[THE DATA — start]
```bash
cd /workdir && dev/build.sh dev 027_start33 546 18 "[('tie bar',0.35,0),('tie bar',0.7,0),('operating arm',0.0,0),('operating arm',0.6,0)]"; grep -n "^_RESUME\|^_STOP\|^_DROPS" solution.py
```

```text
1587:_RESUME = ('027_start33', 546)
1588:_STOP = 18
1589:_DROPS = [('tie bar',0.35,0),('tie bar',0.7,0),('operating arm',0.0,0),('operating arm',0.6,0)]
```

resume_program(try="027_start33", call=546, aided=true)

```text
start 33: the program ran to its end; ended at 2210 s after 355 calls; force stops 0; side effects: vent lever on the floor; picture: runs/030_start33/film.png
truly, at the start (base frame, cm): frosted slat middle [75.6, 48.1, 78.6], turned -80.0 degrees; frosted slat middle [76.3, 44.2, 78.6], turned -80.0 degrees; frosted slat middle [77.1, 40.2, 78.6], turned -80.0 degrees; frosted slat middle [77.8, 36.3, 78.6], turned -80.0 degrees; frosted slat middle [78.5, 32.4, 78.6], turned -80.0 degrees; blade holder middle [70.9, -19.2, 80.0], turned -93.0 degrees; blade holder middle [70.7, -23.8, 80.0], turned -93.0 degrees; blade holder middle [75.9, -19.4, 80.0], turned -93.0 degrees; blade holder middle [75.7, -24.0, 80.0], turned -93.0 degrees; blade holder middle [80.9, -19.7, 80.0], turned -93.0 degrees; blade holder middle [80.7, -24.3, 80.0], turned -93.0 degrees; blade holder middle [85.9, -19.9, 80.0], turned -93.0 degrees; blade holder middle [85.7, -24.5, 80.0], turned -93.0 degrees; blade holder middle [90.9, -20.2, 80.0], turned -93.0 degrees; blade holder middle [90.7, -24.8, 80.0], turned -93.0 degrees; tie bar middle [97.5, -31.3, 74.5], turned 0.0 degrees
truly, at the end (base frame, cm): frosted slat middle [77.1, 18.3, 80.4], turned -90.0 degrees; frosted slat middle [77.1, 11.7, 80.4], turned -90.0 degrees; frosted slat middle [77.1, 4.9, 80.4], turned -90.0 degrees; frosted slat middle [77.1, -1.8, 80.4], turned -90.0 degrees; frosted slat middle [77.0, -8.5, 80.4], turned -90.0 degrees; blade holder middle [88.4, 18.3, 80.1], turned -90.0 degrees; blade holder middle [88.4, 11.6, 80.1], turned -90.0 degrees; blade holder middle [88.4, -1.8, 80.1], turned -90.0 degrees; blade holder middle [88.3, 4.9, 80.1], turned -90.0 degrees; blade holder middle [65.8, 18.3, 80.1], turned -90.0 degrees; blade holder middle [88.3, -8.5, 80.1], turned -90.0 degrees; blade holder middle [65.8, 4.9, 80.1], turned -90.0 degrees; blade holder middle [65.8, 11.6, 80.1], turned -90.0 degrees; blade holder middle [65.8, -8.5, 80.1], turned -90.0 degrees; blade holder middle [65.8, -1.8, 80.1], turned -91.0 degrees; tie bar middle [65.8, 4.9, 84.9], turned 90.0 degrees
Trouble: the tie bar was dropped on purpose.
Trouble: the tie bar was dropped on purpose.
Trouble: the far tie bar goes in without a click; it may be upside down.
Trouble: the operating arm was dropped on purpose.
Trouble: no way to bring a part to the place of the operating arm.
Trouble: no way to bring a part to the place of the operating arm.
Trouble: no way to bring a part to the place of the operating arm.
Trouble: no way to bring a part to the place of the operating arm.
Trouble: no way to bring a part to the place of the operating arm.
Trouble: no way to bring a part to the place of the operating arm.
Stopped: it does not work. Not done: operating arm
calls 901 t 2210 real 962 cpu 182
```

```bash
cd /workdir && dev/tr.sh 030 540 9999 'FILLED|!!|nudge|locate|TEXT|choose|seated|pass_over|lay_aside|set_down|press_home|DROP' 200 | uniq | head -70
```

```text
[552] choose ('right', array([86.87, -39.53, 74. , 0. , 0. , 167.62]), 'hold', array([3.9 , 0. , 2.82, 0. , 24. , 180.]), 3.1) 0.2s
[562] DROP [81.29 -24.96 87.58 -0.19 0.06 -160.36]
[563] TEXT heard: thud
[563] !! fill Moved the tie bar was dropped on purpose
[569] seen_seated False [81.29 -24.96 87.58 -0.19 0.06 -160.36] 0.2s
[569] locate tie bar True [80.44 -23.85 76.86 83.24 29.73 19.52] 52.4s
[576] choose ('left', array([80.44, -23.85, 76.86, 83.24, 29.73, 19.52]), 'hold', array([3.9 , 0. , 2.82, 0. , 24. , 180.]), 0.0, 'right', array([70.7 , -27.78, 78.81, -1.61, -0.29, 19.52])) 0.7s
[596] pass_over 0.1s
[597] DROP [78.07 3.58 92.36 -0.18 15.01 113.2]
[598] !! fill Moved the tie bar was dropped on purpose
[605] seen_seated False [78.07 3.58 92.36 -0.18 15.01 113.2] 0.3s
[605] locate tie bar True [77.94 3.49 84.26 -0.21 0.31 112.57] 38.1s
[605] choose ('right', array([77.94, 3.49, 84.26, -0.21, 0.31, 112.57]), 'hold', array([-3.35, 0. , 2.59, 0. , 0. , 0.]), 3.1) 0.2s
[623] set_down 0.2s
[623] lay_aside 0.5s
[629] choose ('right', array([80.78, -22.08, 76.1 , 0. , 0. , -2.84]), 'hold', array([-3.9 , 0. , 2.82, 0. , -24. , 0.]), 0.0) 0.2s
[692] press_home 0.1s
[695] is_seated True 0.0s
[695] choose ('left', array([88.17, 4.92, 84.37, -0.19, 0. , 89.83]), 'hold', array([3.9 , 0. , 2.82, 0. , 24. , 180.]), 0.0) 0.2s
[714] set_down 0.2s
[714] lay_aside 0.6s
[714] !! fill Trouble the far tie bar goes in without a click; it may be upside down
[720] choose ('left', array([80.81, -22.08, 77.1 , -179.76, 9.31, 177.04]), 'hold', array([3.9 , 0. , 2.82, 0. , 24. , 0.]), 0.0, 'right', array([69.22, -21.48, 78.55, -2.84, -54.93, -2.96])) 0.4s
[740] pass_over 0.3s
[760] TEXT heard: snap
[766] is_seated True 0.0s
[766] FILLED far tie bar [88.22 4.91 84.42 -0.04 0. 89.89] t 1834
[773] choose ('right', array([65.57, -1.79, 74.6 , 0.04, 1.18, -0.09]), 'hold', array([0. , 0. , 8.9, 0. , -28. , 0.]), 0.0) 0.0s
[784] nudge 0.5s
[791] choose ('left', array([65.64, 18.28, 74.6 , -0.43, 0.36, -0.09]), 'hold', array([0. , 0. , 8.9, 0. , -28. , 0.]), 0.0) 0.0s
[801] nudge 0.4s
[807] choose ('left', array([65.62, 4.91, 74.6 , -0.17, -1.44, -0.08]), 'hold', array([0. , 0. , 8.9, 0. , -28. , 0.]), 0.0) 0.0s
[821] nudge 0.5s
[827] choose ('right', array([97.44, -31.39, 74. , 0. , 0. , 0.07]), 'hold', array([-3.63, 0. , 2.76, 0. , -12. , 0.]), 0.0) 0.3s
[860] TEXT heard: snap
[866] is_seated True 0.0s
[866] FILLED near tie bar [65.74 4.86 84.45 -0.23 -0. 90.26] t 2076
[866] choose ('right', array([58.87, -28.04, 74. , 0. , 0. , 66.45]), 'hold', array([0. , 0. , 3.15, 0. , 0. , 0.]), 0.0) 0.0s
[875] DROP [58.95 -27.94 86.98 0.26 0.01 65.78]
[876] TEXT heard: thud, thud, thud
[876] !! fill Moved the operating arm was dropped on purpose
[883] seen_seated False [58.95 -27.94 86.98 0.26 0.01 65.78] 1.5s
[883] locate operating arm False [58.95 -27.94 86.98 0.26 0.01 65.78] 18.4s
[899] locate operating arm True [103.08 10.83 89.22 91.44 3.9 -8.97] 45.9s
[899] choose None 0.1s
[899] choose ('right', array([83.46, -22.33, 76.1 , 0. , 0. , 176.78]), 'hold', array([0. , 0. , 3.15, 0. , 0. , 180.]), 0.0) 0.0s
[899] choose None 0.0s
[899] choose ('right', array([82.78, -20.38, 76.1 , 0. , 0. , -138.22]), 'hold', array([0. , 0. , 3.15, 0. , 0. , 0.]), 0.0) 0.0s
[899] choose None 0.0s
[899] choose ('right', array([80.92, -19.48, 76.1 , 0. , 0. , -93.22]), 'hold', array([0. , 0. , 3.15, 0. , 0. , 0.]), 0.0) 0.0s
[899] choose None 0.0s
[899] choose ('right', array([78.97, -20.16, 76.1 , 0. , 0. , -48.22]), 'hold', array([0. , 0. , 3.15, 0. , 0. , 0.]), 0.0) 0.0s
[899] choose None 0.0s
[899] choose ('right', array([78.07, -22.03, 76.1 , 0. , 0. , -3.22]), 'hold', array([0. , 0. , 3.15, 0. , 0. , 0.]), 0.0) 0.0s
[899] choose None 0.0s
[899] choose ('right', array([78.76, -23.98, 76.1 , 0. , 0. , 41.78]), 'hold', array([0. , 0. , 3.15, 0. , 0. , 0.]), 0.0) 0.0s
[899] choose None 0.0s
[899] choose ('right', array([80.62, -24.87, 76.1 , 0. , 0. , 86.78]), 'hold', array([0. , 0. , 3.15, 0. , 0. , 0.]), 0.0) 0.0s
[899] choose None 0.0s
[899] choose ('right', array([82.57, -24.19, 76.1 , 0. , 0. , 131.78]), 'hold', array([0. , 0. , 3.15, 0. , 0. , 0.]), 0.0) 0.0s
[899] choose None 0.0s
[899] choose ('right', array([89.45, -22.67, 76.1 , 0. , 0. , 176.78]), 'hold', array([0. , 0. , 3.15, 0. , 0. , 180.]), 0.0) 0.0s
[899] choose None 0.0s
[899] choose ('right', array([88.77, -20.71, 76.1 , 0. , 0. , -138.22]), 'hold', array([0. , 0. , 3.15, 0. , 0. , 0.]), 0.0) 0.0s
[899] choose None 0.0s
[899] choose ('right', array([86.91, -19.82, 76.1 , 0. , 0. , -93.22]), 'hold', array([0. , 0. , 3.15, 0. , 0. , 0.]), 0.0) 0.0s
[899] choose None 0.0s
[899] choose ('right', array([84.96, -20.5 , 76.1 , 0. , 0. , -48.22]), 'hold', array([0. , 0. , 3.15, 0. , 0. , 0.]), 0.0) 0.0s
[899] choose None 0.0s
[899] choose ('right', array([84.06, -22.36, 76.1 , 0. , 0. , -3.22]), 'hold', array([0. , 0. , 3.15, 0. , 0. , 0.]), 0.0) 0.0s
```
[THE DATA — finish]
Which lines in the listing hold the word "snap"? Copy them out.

[760] TEXT heard: snap
[860] TEXT heard: snap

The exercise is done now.